●カレンダーはめくられないまま
家宅捜索で撮影された写真には、野上が犯行に使ったパソコンと向き合う姿がある。
パソコンの置かれたデスクがきれいに整頓されていたのとは対照的に、すぐ横にかけられたカレンダーはめくられないまま、時間だけが過ぎていた。
●何十年も顔を合わせていない「父親」の投稿で“被告”に
とも子さんは2022年、民事でも損害賠償を求めて提訴したが、訴訟はなかなか進まなかった。
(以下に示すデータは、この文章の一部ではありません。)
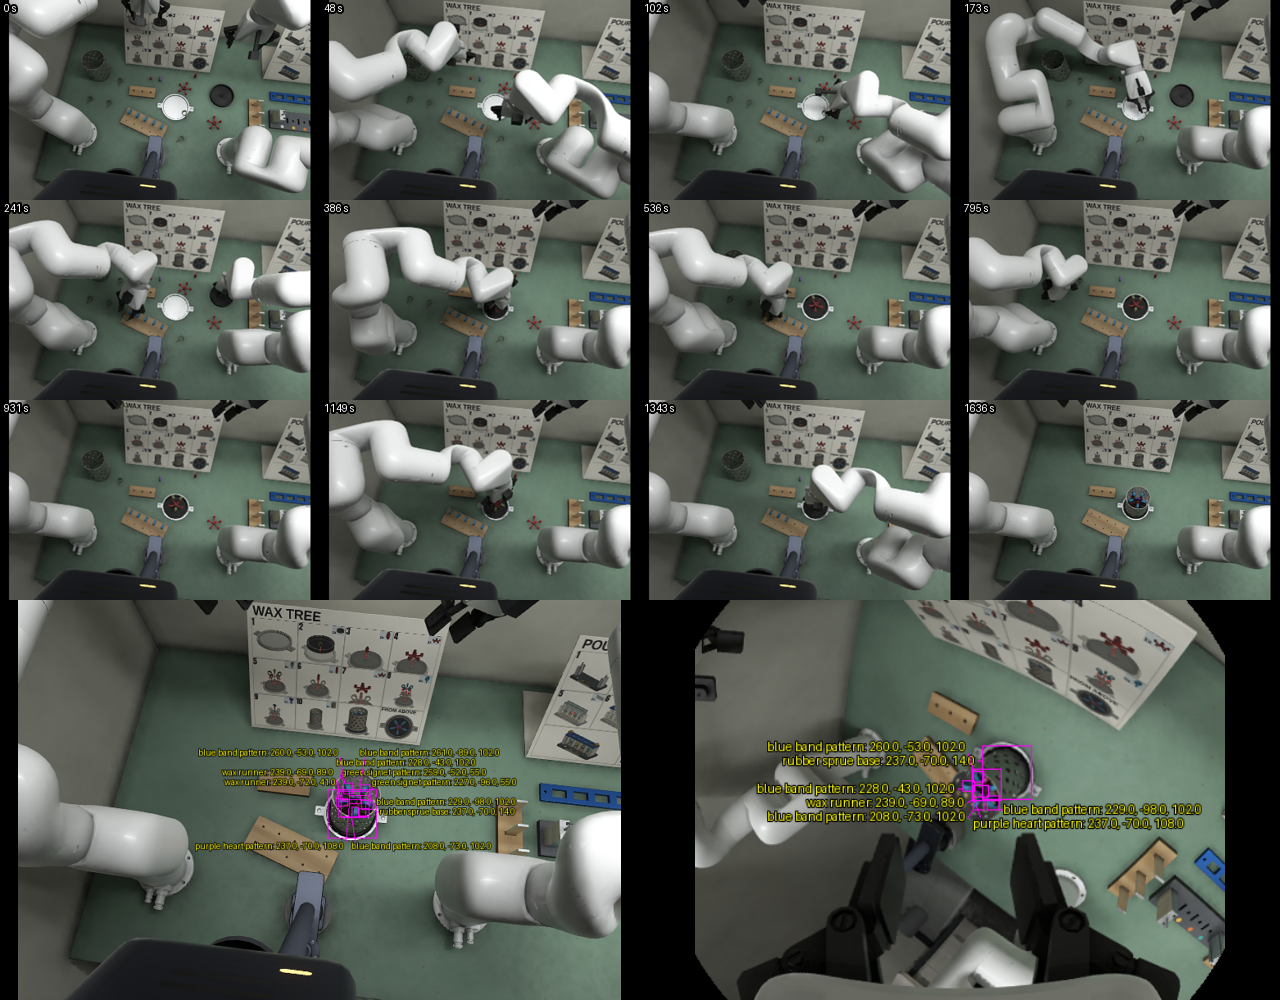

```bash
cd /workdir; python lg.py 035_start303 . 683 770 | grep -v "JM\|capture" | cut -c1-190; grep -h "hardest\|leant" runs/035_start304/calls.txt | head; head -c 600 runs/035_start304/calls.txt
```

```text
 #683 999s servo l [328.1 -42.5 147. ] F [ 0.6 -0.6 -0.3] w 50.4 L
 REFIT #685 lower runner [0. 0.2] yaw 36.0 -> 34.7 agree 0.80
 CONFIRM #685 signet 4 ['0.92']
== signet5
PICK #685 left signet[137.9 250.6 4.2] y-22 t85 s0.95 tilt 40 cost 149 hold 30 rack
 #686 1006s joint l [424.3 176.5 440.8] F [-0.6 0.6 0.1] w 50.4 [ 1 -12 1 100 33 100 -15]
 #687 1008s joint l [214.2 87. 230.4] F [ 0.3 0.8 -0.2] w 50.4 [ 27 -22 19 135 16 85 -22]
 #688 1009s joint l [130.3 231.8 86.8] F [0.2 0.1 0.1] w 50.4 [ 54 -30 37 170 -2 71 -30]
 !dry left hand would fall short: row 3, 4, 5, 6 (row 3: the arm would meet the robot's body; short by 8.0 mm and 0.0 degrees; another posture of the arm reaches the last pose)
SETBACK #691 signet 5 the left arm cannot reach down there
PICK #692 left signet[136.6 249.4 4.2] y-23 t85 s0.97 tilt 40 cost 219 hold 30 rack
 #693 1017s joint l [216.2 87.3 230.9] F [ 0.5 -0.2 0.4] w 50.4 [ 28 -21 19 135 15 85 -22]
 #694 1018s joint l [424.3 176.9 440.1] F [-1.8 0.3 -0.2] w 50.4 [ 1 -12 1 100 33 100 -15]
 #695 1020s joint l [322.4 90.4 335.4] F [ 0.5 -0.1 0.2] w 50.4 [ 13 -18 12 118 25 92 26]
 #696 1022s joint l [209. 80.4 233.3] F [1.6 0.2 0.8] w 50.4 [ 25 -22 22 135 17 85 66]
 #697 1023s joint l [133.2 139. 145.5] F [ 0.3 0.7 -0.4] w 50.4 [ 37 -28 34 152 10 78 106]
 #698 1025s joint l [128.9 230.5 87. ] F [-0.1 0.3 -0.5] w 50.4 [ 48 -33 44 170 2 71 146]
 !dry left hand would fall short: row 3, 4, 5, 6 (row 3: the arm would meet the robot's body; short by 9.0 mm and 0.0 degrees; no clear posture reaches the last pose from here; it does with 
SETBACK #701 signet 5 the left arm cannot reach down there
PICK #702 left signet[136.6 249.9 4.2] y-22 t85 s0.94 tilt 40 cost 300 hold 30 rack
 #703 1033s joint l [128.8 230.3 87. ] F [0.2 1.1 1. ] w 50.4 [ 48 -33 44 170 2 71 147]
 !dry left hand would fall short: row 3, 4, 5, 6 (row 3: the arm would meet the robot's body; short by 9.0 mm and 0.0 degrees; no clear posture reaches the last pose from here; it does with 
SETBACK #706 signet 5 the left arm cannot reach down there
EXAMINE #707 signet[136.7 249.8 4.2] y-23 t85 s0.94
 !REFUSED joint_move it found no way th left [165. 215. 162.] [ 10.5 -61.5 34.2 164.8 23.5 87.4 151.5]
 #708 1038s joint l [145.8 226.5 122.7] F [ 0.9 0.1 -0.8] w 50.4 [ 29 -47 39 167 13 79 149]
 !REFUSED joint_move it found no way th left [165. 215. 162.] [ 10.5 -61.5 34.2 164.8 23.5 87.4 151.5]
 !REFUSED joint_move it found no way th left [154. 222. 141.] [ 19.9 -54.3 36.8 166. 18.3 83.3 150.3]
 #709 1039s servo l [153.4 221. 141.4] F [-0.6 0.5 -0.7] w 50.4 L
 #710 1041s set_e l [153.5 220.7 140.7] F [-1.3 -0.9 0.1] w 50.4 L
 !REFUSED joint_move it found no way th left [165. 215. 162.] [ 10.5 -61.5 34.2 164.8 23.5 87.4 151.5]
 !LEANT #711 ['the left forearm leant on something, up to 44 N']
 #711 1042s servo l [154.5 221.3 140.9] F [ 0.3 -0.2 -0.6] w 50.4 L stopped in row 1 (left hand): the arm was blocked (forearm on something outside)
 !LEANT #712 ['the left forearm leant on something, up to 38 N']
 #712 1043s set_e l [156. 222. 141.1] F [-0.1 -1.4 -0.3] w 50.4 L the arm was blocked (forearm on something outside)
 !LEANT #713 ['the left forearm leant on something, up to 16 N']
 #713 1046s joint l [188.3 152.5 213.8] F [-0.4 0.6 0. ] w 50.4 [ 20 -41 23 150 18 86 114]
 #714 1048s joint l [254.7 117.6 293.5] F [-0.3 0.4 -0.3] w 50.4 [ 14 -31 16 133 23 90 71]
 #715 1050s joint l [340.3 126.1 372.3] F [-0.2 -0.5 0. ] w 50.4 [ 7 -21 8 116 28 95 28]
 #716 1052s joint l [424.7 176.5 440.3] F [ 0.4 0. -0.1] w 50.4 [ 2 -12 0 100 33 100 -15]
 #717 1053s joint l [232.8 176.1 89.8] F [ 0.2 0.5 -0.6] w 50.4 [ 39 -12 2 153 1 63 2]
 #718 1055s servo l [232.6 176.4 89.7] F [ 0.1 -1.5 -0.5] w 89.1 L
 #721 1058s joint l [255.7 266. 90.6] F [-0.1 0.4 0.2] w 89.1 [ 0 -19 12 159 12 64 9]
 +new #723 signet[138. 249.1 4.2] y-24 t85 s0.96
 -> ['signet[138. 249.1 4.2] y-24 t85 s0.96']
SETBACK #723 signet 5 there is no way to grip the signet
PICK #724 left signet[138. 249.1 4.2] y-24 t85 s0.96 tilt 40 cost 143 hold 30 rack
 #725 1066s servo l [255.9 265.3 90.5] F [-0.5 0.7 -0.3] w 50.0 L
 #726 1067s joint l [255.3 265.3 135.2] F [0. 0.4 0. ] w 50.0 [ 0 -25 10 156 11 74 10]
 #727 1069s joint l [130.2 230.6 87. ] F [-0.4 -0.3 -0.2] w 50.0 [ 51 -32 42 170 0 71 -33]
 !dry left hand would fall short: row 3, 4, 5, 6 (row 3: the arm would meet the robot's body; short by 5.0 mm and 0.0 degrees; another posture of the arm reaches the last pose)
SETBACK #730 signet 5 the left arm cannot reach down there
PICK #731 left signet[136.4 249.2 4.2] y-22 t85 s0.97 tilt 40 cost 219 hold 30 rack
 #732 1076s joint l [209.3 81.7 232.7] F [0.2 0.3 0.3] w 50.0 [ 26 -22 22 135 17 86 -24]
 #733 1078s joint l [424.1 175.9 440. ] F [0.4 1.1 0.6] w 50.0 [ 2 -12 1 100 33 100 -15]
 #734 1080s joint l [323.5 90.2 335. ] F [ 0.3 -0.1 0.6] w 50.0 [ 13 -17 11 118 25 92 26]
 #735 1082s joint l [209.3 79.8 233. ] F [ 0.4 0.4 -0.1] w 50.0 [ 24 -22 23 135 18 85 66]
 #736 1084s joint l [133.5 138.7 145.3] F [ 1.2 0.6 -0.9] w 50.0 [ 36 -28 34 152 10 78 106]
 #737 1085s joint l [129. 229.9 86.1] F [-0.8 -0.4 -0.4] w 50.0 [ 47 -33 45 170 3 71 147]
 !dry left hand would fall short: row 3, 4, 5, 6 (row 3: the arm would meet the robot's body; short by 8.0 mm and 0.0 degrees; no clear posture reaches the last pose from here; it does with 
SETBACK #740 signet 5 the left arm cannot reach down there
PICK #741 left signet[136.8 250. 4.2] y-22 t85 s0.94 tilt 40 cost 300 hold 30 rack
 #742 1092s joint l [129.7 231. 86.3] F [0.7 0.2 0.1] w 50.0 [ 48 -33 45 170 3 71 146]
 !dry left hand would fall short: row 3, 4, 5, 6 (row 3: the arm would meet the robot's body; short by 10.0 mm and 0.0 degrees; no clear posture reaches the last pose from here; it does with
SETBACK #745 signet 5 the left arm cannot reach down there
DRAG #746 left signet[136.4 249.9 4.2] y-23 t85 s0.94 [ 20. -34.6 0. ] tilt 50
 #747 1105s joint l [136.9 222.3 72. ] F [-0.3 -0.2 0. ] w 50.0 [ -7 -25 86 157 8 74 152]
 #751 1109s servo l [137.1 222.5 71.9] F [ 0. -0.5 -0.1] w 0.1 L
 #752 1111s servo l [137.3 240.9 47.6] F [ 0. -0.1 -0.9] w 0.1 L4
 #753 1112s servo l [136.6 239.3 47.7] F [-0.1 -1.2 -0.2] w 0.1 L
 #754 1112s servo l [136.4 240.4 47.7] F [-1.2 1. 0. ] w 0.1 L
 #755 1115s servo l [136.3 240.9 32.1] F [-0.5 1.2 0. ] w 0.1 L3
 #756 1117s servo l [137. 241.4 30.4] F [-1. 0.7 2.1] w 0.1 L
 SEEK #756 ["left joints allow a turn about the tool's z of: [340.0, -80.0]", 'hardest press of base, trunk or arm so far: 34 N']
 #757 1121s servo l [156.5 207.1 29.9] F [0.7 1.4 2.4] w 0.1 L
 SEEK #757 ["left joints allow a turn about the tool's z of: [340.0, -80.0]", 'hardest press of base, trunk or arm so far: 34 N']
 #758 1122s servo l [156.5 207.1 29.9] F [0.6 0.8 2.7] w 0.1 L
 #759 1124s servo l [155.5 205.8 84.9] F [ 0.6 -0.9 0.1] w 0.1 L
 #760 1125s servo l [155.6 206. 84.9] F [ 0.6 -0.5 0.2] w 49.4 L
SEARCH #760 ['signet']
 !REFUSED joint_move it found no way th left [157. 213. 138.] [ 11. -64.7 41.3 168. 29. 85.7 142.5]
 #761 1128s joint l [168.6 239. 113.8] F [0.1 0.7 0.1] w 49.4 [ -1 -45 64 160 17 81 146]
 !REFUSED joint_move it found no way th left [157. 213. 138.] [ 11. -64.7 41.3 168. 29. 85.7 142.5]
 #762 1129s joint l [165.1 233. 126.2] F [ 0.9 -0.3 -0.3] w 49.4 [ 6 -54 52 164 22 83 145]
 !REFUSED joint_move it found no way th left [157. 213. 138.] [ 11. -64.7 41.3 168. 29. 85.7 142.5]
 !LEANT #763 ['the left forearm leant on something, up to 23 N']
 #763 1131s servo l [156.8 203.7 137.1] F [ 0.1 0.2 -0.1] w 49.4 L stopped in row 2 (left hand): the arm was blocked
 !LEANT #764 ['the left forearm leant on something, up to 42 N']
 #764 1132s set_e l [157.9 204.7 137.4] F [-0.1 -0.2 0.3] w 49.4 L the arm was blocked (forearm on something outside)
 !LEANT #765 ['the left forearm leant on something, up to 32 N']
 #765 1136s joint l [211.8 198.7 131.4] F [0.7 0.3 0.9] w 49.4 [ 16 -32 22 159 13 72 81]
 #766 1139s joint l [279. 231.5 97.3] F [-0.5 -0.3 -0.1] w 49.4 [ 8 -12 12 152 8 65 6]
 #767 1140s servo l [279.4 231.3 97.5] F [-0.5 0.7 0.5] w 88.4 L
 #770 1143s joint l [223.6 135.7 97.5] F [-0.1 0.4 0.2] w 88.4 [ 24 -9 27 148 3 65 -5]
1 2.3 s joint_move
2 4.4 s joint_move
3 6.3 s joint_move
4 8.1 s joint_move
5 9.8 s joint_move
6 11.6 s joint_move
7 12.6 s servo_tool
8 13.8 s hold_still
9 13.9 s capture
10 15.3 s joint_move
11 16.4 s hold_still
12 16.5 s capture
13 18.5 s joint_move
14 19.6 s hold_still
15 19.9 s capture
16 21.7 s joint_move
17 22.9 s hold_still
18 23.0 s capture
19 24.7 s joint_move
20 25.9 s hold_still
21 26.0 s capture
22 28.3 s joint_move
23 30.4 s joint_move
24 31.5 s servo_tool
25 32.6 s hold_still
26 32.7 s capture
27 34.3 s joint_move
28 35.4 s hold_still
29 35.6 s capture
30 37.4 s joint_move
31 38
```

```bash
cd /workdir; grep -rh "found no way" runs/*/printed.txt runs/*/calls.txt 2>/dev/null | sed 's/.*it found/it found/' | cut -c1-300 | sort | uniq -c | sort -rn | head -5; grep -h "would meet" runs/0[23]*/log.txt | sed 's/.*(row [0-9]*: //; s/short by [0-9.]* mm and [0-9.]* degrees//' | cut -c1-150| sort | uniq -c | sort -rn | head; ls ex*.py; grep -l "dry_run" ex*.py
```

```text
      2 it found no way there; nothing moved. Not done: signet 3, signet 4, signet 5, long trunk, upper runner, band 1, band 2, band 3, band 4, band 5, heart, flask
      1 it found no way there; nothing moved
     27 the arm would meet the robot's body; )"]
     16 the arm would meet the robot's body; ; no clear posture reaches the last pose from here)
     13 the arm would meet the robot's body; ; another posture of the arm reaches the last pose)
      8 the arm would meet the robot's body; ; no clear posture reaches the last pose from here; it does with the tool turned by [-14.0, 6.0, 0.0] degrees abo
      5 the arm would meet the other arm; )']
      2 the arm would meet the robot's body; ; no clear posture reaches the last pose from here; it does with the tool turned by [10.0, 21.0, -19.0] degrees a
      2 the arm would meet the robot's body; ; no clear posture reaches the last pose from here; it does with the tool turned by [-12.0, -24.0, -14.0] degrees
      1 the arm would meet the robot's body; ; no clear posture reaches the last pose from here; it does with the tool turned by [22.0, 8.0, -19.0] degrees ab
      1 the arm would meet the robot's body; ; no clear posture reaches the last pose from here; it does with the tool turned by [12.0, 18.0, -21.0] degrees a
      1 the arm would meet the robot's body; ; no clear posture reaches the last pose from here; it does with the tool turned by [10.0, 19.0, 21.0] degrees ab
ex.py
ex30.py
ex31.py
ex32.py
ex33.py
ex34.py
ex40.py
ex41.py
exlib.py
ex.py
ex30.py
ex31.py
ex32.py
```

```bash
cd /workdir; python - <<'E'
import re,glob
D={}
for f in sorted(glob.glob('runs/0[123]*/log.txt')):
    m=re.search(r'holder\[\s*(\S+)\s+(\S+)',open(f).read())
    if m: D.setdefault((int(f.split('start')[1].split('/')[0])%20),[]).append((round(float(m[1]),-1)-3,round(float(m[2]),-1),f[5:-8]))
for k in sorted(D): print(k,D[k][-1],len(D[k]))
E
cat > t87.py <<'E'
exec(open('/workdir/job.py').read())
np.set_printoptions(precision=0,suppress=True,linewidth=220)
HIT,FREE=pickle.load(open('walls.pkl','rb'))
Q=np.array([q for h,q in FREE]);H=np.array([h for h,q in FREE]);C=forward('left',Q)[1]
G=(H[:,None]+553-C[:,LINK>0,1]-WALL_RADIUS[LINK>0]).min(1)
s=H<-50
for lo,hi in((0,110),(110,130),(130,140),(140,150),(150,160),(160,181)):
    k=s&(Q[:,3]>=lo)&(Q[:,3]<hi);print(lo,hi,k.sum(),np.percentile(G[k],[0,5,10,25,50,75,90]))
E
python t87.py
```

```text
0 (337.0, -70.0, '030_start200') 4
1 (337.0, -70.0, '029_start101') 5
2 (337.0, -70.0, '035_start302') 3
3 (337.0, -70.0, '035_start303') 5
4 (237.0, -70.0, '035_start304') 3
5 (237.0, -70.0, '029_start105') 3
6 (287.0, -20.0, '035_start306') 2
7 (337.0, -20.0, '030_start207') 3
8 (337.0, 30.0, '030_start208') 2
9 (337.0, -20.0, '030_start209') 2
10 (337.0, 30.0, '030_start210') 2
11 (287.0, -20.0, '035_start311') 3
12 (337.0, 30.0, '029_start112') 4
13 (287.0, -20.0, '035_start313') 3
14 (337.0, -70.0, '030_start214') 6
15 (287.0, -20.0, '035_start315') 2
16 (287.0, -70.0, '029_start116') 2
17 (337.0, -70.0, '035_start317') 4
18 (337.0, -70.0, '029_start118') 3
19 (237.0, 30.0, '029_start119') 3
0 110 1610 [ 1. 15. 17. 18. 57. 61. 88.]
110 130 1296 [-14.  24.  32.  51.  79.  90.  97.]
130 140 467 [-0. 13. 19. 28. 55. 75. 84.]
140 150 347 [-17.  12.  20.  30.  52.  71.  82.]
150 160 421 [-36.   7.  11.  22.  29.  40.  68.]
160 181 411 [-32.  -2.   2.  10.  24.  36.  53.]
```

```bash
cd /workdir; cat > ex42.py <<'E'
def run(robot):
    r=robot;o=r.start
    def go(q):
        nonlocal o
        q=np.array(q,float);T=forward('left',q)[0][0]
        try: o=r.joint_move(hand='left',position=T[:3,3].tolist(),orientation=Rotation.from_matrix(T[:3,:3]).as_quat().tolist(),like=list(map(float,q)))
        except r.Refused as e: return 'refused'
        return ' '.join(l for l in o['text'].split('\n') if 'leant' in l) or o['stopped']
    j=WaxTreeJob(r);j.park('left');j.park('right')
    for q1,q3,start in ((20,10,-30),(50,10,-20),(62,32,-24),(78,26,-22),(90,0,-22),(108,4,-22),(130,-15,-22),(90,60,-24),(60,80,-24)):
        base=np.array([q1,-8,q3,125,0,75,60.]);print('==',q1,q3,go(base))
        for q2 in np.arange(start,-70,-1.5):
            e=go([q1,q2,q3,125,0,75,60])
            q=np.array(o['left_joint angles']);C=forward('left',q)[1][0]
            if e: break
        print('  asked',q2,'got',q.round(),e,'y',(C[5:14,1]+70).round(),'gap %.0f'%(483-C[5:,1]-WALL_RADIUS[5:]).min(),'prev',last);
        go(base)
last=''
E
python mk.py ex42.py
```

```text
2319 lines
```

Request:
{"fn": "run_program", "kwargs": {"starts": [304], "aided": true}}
野上は体調悪化を理由に入退院を繰り返した。「次回期日に参加できるか体調面が不安です」と裁判所に電話をしてから、1週間も経たぬうちに、心不全で死亡した。2023年9月だった。
死んだ後も、とも子さんは国内外で暮らす野上の子や孫を相手に訴訟を続けている。
「相続人として、あなたが本件訴訟の被告となりました」
数百万円の損害賠償を請求する訴訟の通知が裁判所から届けられると、血縁の子や孫はすぐに相続放棄に着手した。
娘の1人は「何十年も連絡をとってなく顔も見ていない状態で一切かかわりがありません。遺産放棄の手続きをしている最中です」と裁判所に説明している。